How to use Omni's Cable Impedance Calculator

Let's cut to the chase; if you came here for the numbers, we will tell you how to get them. Like all calculators from Omni, you put the numbers in, and it will automatically spit out the results, no need to press any button like a caveperson.

All banter aside, there is a bit more going on under this cable impedance calculator. Of course, we have fed the engine with the appropriate impedance equations to give the correct results, but we have also "taught" the calculator what variables you need for each cable type.

I might add that if you're looking to calculate the electrical impedance of a circuit, they have a separate impedance matching calculator and a PCB impedance calculator for various PCB-mounted conductors.

Due to its geometry, the coaxial cable impedance requires you to know the inner wire's diameter and the outer shielding. However, the twisted pair cable requires the conductors' diameter and the spacing between them; there is no shielding. But you don't need to remember that; the calculator will show only the relevant variables for your calculations.

So getting the numbers is as easy as 1 (select the type of cable), 2 (write down the values), 3 (enjoy the results appearing automatically). We literally cannot make it easier for you.

But we could make it more complete, right? Yes, and we have. Because when you are trying to find your cable impedance, you generally are also after values like the cut-off frequency (for coaxial cables), the capacitance, the inductance, and the signal's delay. We have also baked those into the calculator so that you don't need to look elsewhere.

However, the one thing the calculator cannot do for you is to explain how we get those numbers, what impedance is or how the coaxial cable impedance differs from the twisted pair cable. It's a calculator, not an "explanator".

Impedance definition: What is impedance?

And that's precisely why we have a text accompanying the calculator, explaining how it works, the science behind it, and why you want to use it. You probably don't need a why; you probably came here because you need that value for something you are doing. But some of you, especially those starting out in electronics, might need a refresher on what impedance is.

So, let's start with the definition of electrical impedance and the difference between impedance and resistance.

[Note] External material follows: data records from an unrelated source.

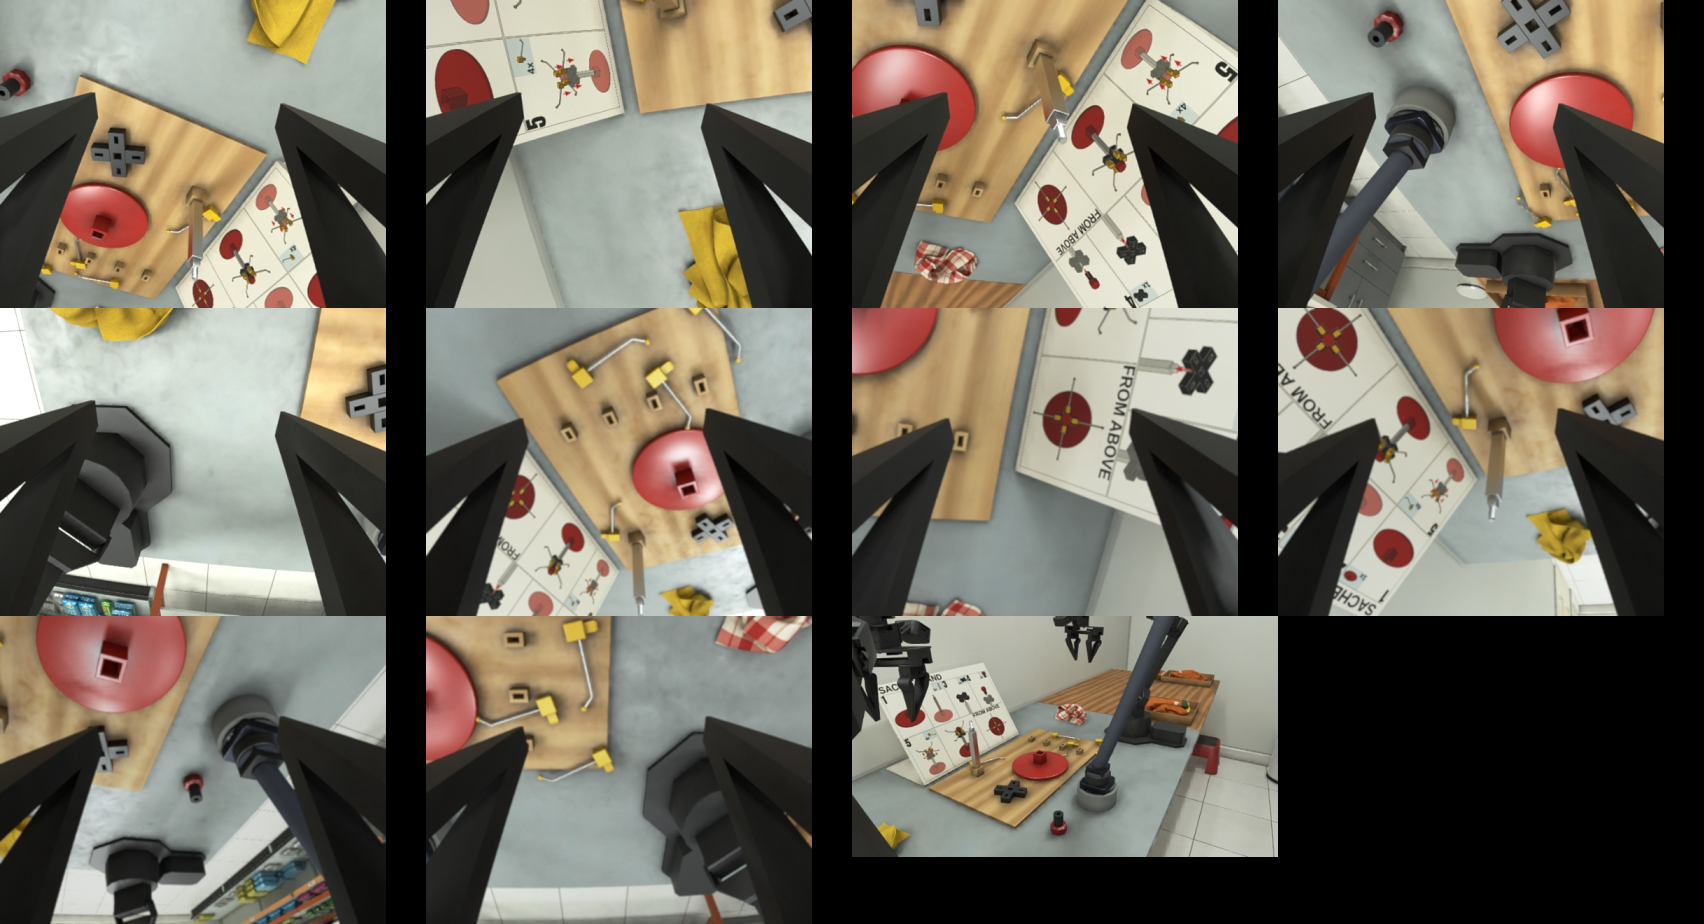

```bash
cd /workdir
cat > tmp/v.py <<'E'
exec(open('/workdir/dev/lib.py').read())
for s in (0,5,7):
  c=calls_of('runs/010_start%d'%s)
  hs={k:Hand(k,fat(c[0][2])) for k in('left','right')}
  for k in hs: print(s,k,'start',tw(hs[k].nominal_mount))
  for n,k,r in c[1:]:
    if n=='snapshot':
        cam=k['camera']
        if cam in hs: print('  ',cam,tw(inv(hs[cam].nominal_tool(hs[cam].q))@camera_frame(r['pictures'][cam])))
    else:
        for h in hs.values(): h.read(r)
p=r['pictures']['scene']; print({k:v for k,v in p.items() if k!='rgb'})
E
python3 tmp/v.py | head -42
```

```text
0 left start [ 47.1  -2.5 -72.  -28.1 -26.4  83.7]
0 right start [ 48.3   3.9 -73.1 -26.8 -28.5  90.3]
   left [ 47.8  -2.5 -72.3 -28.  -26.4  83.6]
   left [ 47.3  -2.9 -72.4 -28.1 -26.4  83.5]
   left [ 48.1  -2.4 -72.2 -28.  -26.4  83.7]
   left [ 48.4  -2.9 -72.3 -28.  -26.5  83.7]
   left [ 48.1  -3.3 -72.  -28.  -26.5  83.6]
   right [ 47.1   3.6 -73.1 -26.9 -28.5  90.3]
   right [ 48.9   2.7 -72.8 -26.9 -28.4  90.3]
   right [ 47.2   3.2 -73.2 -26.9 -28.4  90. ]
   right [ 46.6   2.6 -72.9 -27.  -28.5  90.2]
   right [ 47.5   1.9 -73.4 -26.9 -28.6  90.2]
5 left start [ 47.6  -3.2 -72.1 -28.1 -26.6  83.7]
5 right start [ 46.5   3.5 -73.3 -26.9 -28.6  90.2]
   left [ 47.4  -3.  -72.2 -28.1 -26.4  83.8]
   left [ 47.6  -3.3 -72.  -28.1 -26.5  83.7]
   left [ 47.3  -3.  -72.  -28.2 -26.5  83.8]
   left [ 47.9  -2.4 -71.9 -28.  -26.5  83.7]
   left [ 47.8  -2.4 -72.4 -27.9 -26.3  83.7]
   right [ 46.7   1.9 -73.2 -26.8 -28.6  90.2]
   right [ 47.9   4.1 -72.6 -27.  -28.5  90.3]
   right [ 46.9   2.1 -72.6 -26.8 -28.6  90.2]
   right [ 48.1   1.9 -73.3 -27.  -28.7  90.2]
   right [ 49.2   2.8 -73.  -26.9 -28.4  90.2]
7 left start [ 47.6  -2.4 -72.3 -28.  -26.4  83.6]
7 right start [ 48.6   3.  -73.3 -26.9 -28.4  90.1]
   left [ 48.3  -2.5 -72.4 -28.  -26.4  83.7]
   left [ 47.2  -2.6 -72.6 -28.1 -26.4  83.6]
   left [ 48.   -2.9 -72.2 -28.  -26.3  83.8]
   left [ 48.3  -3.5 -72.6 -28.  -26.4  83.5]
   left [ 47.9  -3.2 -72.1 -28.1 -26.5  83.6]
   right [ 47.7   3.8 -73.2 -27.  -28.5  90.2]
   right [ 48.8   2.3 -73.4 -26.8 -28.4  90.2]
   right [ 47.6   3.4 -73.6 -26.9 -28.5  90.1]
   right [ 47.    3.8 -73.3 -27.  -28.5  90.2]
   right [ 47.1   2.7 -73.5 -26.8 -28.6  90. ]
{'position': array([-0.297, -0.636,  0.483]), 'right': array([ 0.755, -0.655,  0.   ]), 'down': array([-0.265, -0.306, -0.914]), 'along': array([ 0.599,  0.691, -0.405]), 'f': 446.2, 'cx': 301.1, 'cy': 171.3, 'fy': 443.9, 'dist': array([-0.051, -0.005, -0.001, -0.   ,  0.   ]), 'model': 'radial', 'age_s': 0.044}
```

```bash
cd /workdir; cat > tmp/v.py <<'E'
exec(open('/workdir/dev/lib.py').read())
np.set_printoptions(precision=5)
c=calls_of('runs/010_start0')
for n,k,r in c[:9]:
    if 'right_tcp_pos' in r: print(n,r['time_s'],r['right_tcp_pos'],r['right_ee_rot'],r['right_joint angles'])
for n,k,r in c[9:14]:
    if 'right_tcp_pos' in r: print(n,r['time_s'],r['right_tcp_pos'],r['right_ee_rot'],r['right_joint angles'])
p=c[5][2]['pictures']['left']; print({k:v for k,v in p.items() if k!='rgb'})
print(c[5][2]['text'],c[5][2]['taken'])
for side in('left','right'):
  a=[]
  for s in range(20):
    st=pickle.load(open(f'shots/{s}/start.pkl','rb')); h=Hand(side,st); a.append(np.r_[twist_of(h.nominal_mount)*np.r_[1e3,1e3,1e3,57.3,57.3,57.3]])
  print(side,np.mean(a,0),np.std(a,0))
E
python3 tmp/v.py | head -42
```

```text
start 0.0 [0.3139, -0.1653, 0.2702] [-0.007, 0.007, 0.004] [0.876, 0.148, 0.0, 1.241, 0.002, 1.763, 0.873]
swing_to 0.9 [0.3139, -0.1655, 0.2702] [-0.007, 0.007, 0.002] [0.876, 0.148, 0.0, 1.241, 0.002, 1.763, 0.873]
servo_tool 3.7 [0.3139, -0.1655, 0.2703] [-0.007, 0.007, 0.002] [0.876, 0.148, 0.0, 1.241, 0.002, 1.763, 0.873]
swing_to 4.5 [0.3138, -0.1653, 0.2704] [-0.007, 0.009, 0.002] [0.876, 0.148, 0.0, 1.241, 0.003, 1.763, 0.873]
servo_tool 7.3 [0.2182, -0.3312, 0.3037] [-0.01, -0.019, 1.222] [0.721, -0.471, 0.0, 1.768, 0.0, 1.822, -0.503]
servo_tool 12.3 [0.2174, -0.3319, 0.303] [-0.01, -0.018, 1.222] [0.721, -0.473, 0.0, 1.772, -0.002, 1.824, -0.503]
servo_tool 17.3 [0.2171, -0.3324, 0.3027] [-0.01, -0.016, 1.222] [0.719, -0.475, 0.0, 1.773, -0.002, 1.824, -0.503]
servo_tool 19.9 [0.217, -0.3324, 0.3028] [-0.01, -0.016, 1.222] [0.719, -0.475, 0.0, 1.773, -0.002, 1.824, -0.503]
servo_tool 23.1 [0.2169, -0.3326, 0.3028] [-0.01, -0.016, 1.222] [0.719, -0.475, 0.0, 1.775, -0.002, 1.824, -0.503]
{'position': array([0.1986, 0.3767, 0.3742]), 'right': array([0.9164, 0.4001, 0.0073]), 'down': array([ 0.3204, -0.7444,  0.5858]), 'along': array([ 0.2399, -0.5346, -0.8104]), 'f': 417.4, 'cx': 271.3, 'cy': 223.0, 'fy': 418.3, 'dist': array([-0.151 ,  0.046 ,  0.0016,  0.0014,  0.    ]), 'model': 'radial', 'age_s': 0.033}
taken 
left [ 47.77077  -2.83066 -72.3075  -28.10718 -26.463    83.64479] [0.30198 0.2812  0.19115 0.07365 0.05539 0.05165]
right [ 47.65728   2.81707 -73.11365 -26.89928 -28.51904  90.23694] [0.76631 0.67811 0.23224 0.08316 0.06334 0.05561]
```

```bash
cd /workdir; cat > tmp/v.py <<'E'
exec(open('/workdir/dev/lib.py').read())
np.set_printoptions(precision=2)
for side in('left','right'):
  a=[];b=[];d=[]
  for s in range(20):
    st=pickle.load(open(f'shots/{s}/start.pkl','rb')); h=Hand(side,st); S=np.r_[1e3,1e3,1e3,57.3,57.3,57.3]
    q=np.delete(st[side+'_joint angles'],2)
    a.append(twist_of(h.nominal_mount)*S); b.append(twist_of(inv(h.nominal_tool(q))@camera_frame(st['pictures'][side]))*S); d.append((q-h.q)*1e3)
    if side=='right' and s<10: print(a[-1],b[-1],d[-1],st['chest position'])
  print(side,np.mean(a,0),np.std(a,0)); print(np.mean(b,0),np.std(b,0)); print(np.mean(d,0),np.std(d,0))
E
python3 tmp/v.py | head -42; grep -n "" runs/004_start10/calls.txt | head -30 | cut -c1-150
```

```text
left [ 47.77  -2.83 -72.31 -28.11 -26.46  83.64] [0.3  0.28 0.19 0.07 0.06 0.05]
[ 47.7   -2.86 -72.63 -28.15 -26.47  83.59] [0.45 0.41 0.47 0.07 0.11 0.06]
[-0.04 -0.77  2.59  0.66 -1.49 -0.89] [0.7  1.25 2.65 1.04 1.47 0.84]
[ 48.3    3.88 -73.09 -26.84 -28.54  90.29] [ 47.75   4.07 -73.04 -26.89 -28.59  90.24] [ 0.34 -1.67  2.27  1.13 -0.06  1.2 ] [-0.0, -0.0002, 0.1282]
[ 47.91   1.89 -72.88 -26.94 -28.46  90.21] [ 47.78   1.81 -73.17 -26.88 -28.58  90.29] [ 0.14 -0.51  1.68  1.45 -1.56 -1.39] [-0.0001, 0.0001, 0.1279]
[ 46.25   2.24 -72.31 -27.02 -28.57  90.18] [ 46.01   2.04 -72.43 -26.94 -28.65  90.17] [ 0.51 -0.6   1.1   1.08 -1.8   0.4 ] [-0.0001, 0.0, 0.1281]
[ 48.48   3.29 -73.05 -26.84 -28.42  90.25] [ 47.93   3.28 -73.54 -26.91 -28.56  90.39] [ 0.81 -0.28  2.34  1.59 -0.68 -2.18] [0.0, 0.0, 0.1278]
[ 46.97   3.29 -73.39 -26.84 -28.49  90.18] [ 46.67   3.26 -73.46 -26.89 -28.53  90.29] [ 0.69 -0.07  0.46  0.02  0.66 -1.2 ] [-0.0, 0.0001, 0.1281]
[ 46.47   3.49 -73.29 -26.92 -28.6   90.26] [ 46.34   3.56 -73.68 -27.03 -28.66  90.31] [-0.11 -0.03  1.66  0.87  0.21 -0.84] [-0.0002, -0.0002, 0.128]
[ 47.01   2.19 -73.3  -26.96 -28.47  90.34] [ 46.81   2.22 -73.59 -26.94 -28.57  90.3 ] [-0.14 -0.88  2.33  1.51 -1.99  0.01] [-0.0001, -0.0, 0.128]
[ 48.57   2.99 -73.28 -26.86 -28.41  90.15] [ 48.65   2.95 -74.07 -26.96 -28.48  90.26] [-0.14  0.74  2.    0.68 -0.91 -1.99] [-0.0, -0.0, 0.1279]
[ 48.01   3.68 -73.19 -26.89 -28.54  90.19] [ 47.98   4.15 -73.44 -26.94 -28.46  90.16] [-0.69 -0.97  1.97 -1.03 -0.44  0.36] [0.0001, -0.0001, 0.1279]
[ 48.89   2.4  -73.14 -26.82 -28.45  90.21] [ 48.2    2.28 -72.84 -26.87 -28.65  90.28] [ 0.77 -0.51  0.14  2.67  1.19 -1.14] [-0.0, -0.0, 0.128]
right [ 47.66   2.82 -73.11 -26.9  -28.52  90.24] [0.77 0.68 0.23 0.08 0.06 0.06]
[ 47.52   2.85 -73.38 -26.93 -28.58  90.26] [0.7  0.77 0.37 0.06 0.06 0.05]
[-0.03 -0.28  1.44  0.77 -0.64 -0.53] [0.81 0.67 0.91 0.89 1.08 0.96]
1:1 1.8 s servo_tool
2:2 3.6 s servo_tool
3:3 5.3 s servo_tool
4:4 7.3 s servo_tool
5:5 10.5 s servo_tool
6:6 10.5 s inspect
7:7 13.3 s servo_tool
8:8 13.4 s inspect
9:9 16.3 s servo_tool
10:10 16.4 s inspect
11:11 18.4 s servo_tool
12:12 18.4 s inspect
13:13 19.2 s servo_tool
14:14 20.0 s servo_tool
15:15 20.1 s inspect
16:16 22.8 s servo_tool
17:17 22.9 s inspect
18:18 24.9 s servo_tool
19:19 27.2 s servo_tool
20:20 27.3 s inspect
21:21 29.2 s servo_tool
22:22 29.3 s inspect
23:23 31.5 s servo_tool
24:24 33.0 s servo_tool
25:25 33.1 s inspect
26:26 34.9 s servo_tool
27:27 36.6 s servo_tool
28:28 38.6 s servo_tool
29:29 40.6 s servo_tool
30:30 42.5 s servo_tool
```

The electrical impedance is the effective resistance that a material has to the flow of alternate current (AC). Put simply, in AC, impedance is equivalent to the resistance in DC (direct current). We don't talk about resistance in AC because impedance also includes the reactance of the material as the current changes direction.

That's all fine and dandy, but knowing what something is doesn't mean you can calculate its value. This is why after we have delved into the impedance definition, we necessarily need to move onto the impedance formula, the mathematical instructions on how to calculate impedance.

Impedance formula: How to calculate impedance?

Before I give you the impedance equation, I need to be frank: there is no unique impedance equation. Despite the many differences between impedance and resistance, they share one feature: they are both properties of the material. They depend on the geometry and configuration of the material, meaning there are impedance formulas for certain conductors, but there is no one unique final impedance formula, unfortunately.

It is true that if you had access to the circuit, you could try to measure the I/V curves, and from there, you could get the impedance value. At that point, you are not calculating from an equation as much as you are measuring indirectly.

The situation we want to help you with is the one you would typically find when designing the cable runs for transmitting an AC or RF signal (check the RF unit converter if that is your case). In such a situation, you will want to know the twisted pair or coaxial cable impedance, capacitance, delay, etc., before you build or buy anything, only using the manufacturer's specifications for the cables.

So let's see how to calculate the impedance in this particular situation. The first thing to know is whether we are dealing with a coaxial cable or a twisted pair cable. It should be easy enough to sort that one out given your circuit's design, the manufacturer's documentation, etc. Once you have that, you need the geometric measurements of the cables and their conductors.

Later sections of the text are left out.